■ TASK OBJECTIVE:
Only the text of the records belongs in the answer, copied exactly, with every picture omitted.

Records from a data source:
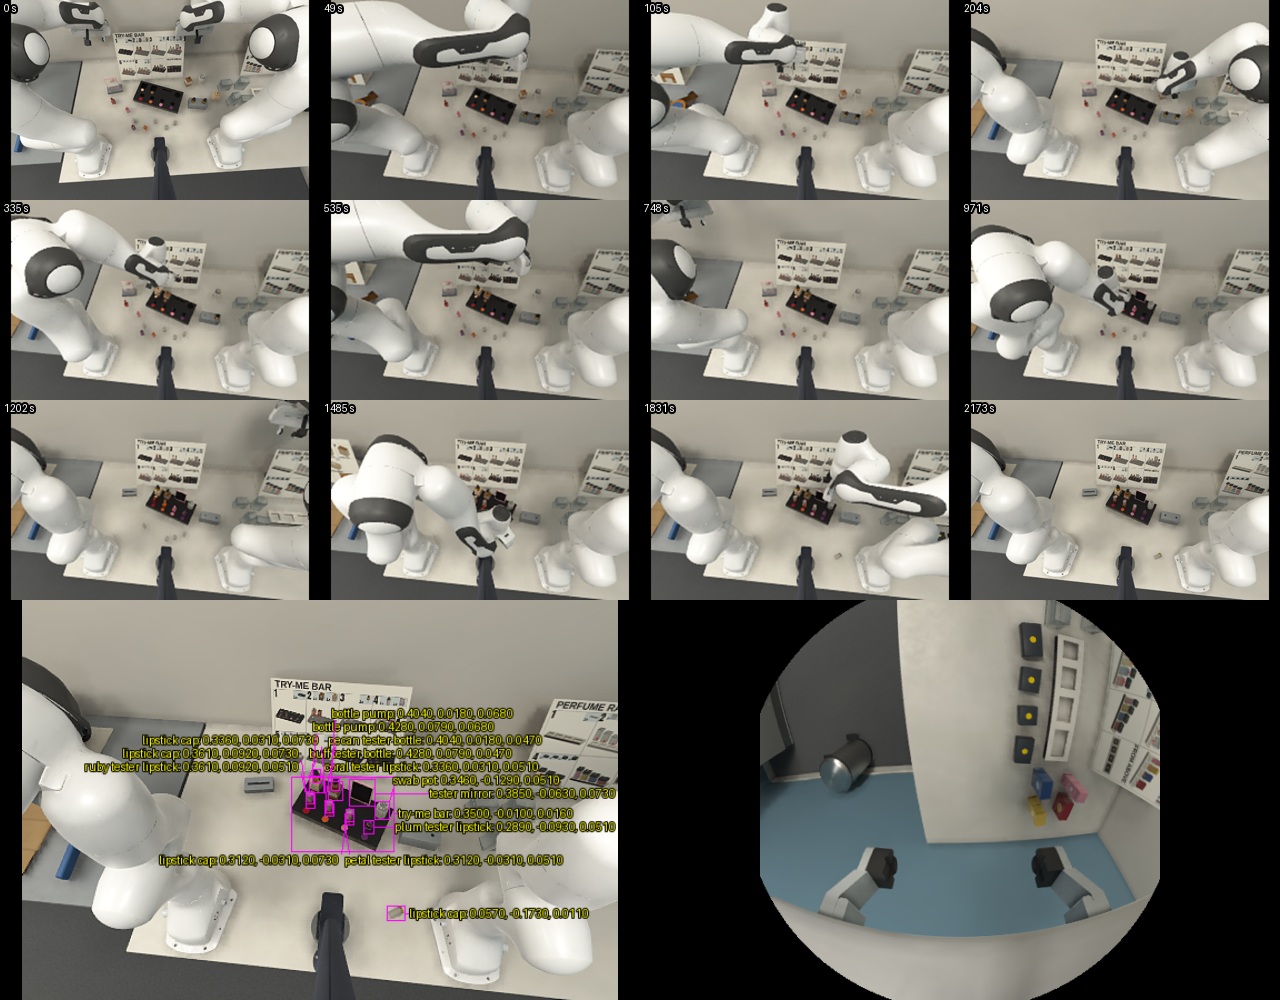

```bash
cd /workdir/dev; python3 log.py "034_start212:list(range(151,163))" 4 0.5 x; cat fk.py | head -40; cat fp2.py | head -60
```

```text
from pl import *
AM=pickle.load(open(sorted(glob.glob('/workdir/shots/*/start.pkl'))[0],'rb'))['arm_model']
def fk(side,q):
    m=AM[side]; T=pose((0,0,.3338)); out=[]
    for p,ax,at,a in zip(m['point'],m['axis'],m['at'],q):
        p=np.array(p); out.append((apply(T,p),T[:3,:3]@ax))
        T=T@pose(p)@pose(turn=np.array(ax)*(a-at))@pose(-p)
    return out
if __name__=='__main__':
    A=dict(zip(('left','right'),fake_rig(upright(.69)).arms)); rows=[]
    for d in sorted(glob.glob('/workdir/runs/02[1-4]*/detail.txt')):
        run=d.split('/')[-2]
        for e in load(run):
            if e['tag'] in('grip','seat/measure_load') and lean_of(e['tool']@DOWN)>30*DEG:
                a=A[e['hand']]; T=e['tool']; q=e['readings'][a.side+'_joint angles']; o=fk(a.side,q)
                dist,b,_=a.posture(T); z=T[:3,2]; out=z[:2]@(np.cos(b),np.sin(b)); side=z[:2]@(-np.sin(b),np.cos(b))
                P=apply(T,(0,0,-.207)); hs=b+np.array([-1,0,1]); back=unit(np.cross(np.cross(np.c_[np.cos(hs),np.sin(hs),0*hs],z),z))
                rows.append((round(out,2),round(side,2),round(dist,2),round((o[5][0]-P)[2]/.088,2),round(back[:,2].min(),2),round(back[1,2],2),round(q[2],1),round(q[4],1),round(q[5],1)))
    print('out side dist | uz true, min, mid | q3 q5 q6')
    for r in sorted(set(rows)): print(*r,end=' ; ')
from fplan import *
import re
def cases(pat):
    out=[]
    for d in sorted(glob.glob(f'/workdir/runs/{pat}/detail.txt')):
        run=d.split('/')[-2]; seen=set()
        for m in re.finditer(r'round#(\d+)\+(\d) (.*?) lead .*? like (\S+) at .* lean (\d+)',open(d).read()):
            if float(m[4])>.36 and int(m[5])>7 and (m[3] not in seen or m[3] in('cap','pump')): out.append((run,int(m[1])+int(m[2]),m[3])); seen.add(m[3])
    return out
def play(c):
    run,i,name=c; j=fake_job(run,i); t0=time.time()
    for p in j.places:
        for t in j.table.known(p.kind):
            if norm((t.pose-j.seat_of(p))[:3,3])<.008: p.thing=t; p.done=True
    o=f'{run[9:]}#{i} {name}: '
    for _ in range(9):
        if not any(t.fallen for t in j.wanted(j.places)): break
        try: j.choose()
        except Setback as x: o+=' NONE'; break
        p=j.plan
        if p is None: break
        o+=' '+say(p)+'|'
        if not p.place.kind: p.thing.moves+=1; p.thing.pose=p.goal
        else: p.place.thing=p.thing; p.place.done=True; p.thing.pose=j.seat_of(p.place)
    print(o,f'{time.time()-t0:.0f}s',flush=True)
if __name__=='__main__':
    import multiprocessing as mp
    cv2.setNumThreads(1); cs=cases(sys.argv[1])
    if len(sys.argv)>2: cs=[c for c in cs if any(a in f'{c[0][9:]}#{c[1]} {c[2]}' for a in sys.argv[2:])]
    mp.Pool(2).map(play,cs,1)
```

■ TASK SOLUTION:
```bash
cd /workdir/dev; python3 log.py "034_start212:list(range(151,163))" 4 0.5 x; cat fk.py | head -40; cat fp2.py | head -60
```

```text
from pl import *
AM=pickle.load(open(sorted(glob.glob('/workdir/shots/*/start.pkl'))[0],'rb'))['arm_model']
def fk(side,q):
    m=AM[side]; T=pose((0,0,.3338)); out=[]
    for p,ax,at,a in zip(m['point'],m['axis'],m['at'],q):
        p=np.array(p); out.append((apply(T,p),T[:3,:3]@ax))
        T=T@pose(p)@pose(turn=np.array(ax)*(a-at))@pose(-p)
    return out
if __name__=='__main__':
    A=dict(zip(('left','right'),fake_rig(upright(.69)).arms)); rows=[]
    for d in sorted(glob.glob('/workdir/runs/02[1-4]*/detail.txt')):
        run=d.split('/')[-2]
        for e in load(run):
            if e['tag'] in('grip','seat/measure_load') and lean_of(e['tool']@DOWN)>30*DEG:
                a=A[e['hand']]; T=e['tool']; q=e['readings'][a.side+'_joint angles']; o=fk(a.side,q)
                dist,b,_=a.posture(T); z=T[:3,2]; out=z[:2]@(np.cos(b),np.sin(b)); side=z[:2]@(-np.sin(b),np.cos(b))
                P=apply(T,(0,0,-.207)); hs=b+np.array([-1,0,1]); back=unit(np.cross(np.cross(np.c_[np.cos(hs),np.sin(hs),0*hs],z),z))
                rows.append((round(out,2),round(side,2),round(dist,2),round((o[5][0]-P)[2]/.088,2),round(back[:,2].min(),2),round(back[1,2],2),round(q[2],1),round(q[4],1),round(q[5],1)))
    print('out side dist | uz true, min, mid | q3 q5 q6')
    for r in sorted(set(rows)): print(*r,end=' ; ')
from fplan import *
import re
def cases(pat):
    out=[]
    for d in sorted(glob.glob(f'/workdir/runs/{pat}/detail.txt')):
        run=d.split('/')[-2]; seen=set()
        for m in re.finditer(r'round#(\d+)\+(\d) (.*?) lead .*? like (\S+) at .* lean (\d+)',open(d).read()):
            if float(m[4])>.36 and int(m[5])>7 and (m[3] not in seen or m[3] in('cap','pump')): out.append((run,int(m[1])+int(m[2]),m[3])); seen.add(m[3])
    return out
def play(c):
    run,i,name=c; j=fake_job(run,i); t0=time.time()
    for p in j.places:
        for t in j.table.known(p.kind):
            if norm((t.pose-j.seat_of(p))[:3,3])<.008: p.thing=t; p.done=True
    o=f'{run[9:]}#{i} {name}: '
    for _ in range(9):
        if not any(t.fallen for t in j.wanted(j.places)): break
        try: j.choose()
        except Setback as x: o+=' NONE'; break
        p=j.plan
        if p is None: break
        o+=' '+say(p)+'|'
        if not p.place.kind: p.thing.moves+=1; p.thing.pose=p.goal
        else: p.place.thing=p.thing; p.place.done=True; p.thing.pose=j.seat_of(p.place)
    print(o,f'{time.time()-t0:.0f}s',flush=True)
if __name__=='__main__':
    import multiprocessing as mp
    cv2.setNumThreads(1); cs=cases(sys.argv[1])
    if len(sys.argv)>2: cs=[c for c in cs if any(a in f'{c[0][9:]}#{c[1]} {c[2]}' for a in sys.argv[2:])]
    mp.Pool(2).map(play,cs,1)
```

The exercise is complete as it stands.